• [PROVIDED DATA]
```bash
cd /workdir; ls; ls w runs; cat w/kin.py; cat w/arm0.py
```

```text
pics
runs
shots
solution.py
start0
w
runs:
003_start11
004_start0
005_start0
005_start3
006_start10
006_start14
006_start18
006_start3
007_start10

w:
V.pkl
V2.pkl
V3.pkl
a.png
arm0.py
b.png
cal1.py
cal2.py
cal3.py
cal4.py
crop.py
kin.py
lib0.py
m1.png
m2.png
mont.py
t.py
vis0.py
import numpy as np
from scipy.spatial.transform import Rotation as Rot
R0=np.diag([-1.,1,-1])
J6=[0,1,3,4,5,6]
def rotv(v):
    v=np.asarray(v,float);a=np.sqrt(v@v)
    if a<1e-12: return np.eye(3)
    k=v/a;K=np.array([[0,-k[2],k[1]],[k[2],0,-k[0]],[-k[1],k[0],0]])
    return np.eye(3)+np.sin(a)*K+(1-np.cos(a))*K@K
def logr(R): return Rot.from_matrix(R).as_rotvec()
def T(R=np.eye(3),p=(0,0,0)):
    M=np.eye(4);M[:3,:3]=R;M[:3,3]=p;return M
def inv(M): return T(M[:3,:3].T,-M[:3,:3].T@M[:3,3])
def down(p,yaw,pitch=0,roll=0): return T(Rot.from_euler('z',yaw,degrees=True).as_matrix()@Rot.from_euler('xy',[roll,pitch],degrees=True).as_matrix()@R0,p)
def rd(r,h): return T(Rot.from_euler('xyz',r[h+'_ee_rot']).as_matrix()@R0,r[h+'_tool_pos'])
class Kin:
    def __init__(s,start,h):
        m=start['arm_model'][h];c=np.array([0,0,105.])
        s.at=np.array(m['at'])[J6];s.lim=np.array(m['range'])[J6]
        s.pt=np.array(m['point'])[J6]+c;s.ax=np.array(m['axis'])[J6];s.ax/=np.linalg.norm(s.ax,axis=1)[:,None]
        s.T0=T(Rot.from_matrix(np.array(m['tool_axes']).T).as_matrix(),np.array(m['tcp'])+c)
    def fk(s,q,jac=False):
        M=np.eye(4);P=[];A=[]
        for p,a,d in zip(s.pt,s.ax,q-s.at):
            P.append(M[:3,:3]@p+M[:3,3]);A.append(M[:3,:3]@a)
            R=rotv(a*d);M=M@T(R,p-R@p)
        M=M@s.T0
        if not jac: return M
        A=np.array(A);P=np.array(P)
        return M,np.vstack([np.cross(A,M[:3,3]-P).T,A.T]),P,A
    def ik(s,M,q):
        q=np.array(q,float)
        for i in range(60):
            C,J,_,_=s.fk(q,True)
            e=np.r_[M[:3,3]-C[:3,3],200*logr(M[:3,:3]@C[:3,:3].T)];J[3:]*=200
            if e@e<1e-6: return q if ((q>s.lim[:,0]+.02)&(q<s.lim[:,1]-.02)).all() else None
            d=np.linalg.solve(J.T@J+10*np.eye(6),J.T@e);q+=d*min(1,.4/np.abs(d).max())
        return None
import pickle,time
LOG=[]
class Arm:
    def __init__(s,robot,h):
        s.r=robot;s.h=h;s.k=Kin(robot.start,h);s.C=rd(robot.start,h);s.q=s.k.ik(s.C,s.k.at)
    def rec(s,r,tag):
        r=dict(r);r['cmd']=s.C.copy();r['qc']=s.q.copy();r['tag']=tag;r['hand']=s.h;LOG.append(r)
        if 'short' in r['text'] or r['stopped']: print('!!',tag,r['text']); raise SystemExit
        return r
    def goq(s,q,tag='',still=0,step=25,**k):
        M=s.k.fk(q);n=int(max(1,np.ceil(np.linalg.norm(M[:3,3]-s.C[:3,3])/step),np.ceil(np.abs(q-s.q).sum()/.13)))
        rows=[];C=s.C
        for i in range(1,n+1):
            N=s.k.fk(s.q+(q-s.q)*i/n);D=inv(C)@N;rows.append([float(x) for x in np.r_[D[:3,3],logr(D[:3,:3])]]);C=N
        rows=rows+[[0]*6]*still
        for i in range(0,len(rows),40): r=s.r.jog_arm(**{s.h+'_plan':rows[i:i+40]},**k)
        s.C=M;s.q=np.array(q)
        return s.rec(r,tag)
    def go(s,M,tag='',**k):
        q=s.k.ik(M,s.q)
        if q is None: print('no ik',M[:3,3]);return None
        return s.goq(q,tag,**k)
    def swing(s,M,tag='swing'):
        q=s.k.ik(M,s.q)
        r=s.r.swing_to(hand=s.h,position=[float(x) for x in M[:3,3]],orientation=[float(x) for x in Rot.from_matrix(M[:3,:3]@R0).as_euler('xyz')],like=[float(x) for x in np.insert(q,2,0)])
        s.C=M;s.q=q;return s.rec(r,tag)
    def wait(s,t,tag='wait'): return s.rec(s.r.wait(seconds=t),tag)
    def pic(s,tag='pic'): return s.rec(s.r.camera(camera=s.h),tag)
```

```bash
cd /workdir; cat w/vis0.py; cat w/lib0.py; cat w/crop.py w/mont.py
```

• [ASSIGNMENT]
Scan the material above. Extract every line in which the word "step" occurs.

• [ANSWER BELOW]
    def goq(s,q,tag='',still=0,step=25,**k):
        M=s.k.fk(q);n=int(max(1,np.ceil(np.linalg.norm(M[:3,3]-s.C[:3,3])/step),np.ceil(np.abs(q-s.q).sum()/.13)))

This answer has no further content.